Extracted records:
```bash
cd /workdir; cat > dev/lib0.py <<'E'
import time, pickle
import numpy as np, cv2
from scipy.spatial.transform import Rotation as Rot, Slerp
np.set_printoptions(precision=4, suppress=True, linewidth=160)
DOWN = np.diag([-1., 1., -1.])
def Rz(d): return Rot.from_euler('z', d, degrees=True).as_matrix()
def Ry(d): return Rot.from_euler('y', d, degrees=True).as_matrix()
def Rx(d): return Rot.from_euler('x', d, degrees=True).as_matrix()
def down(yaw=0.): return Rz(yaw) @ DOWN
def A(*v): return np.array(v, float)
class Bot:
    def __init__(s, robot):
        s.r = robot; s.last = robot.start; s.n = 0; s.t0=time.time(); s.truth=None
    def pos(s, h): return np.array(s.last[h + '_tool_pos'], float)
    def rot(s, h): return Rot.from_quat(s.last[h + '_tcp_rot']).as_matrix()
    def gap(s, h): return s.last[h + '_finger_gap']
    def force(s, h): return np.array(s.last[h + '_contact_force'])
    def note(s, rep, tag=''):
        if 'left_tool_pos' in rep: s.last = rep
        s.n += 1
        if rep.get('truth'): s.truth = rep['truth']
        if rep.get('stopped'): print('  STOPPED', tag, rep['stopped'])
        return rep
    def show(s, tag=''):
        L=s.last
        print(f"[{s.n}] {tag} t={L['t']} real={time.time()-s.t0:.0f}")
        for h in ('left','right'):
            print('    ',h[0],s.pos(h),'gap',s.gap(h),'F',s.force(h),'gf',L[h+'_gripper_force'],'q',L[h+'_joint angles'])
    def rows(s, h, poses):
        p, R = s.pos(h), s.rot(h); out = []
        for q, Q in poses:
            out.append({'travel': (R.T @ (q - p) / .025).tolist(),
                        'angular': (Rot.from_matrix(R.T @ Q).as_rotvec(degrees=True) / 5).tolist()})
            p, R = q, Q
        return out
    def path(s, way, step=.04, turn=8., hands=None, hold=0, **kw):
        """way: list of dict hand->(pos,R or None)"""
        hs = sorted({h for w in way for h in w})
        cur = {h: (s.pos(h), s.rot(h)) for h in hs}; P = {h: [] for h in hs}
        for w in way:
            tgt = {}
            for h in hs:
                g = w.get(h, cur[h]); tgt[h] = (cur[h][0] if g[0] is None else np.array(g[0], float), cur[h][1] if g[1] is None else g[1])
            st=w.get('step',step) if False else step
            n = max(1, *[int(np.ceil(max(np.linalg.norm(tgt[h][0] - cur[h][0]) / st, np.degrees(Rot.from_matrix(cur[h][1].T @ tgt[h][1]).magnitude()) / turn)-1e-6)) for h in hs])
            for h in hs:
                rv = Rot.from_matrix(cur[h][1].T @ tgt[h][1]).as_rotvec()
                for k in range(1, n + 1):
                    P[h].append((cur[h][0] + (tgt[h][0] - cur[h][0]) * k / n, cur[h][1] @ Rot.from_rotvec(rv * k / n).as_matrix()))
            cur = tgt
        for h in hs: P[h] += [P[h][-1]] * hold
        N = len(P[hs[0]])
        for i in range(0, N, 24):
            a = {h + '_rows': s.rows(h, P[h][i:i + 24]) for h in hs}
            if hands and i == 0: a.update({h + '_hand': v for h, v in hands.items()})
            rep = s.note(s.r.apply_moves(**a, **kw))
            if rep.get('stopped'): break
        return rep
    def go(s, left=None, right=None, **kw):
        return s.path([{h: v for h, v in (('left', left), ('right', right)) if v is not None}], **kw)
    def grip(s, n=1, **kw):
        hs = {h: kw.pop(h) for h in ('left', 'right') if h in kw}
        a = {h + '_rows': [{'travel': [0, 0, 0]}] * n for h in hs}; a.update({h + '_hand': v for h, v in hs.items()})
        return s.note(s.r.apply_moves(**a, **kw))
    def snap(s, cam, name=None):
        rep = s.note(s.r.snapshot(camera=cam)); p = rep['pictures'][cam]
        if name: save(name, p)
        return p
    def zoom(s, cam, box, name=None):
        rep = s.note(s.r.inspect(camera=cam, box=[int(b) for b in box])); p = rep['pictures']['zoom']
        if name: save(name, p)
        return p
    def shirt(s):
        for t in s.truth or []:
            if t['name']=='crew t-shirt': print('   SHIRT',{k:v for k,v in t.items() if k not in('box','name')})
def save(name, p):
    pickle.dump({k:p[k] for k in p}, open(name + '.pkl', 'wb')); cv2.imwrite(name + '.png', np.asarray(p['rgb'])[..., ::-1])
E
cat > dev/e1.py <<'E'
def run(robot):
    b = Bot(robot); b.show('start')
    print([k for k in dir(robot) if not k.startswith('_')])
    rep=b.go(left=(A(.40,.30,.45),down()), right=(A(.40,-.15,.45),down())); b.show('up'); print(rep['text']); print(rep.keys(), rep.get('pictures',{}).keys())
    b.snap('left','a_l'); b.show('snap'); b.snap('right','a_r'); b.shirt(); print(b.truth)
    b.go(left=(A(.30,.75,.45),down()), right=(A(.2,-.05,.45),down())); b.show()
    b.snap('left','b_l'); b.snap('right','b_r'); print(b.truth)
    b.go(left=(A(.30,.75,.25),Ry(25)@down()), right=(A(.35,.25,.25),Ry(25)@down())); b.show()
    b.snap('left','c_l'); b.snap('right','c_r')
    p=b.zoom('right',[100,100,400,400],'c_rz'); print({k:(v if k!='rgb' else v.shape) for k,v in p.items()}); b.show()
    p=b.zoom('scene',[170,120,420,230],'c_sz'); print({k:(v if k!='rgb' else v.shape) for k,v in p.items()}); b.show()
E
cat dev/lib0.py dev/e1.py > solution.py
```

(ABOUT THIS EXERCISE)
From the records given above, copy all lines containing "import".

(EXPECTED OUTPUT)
import time, pickle
import numpy as np, cv2
from scipy.spatial.transform import Rotation as Rot, Slerp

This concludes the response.